Laparoscopic colectomy decreases the time interval from surgery to the start of chemotherapy compared with open colectomy. Postoperative complications increase the time to chemotherapy for both open and MIS surgery.

摘要

背景

微创结肠手术(MIS)已被证明可将疼痛降至最低并缩短总体恢复时间。尚无研究显示其具有明确的肿瘤学益处。一些文献表明,对于晚期结肠癌患者,化疗给药时间对于改善预后可能很重要。
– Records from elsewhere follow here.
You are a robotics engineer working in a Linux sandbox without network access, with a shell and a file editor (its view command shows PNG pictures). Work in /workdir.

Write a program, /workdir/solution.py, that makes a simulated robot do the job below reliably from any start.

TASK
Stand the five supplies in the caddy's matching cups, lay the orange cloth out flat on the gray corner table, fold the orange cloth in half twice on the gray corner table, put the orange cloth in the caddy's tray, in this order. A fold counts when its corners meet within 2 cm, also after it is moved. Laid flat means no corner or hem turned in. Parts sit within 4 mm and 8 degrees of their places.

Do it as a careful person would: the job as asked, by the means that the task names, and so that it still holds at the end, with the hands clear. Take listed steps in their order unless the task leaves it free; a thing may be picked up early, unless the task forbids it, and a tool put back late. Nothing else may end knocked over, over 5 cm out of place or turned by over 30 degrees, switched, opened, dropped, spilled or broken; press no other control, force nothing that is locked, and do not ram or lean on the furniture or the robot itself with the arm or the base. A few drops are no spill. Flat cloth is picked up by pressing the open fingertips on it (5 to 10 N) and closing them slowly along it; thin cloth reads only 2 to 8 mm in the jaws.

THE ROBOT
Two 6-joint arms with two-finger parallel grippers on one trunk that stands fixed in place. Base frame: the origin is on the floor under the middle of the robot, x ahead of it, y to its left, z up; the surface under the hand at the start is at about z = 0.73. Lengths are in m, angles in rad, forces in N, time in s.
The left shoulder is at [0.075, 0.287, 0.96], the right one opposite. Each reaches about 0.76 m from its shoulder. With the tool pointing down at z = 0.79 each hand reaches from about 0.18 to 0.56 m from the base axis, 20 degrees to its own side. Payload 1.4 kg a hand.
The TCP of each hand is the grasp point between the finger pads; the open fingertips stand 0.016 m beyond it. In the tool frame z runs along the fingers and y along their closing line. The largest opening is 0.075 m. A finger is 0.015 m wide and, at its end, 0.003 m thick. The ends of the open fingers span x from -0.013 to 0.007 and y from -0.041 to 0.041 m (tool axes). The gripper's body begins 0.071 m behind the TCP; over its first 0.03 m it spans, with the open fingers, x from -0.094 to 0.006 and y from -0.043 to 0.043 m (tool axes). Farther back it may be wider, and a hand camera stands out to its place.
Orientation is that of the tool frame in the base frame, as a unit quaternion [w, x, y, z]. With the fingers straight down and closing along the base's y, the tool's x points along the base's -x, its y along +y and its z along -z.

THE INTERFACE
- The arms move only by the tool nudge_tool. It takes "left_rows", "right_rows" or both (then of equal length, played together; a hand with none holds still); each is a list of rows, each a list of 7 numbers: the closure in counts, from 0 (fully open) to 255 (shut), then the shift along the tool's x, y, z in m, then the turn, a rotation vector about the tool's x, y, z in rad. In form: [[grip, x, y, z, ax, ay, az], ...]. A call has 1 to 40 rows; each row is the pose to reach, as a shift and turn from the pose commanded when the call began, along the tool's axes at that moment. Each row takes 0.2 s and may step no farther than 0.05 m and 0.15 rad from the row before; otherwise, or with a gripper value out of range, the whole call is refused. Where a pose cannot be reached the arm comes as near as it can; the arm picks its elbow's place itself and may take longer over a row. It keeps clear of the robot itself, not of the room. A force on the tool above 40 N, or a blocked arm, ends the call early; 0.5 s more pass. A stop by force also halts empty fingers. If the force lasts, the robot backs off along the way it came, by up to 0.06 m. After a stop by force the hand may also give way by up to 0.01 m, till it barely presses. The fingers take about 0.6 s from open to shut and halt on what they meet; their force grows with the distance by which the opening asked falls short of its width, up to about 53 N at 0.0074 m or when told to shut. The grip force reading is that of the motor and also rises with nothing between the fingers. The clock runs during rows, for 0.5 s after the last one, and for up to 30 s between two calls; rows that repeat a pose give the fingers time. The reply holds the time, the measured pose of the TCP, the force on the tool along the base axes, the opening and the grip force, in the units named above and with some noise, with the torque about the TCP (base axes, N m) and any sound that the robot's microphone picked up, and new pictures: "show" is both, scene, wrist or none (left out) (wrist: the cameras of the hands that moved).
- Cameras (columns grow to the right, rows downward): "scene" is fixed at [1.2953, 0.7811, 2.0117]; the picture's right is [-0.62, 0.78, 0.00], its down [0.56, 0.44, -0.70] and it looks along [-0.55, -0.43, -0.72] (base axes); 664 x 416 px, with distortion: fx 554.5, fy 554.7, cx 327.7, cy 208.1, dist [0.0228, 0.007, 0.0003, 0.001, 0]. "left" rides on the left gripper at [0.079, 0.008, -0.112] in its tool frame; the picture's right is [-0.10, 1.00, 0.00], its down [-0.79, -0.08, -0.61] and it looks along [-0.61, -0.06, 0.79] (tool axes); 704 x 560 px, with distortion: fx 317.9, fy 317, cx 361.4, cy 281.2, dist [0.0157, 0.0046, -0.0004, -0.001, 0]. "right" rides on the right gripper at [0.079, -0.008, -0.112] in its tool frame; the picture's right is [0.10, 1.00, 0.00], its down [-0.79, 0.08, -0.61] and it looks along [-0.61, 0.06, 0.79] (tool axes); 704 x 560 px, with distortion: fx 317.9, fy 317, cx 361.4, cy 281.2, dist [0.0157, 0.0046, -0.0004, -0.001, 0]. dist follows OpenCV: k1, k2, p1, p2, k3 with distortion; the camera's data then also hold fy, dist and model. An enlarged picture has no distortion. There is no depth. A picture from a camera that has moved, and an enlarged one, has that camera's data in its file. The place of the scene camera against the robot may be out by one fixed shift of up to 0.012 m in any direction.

本研究的目的是评估微创手术对化疗给药时间的影响。

方法

这是一项对2004年至2013年间在一家三级医疗机构接受结肠癌手术的所有患者的回顾性研究。

结果

共进行了668例癌症部分结肠切除术;其中241例为III期及以上,被认为适合化疗。85例患者未接受化疗(患者意愿、年龄/合并症或失访)。在156例接受化疗的患者中,57例行MIS手术,99例行开放结肠切除术。MIS结肠切除术后平均化疗时间为42.9天,而开放手术为60.3天(p<0.001)。在开放手术组中,52例(53%)患者有术后并发症及再次入院,而MIS组为24例(39%)。术后并发症延长了所有患者的化疗时间。然而,在有并发症的患者中,MIS组患者仍比开放结肠切除术患者更早开始化疗(p<0.05)。多因素分析显示,MIS手术方式是缩短手术与化疗间隔时间的唯一因素。

结论

与开放结肠切除术相比,腹腔镜结肠切除术可缩短从手术到开始化疗的时间间隔。术后并发症会延长开放手术和MIS手术患者的化疗时间。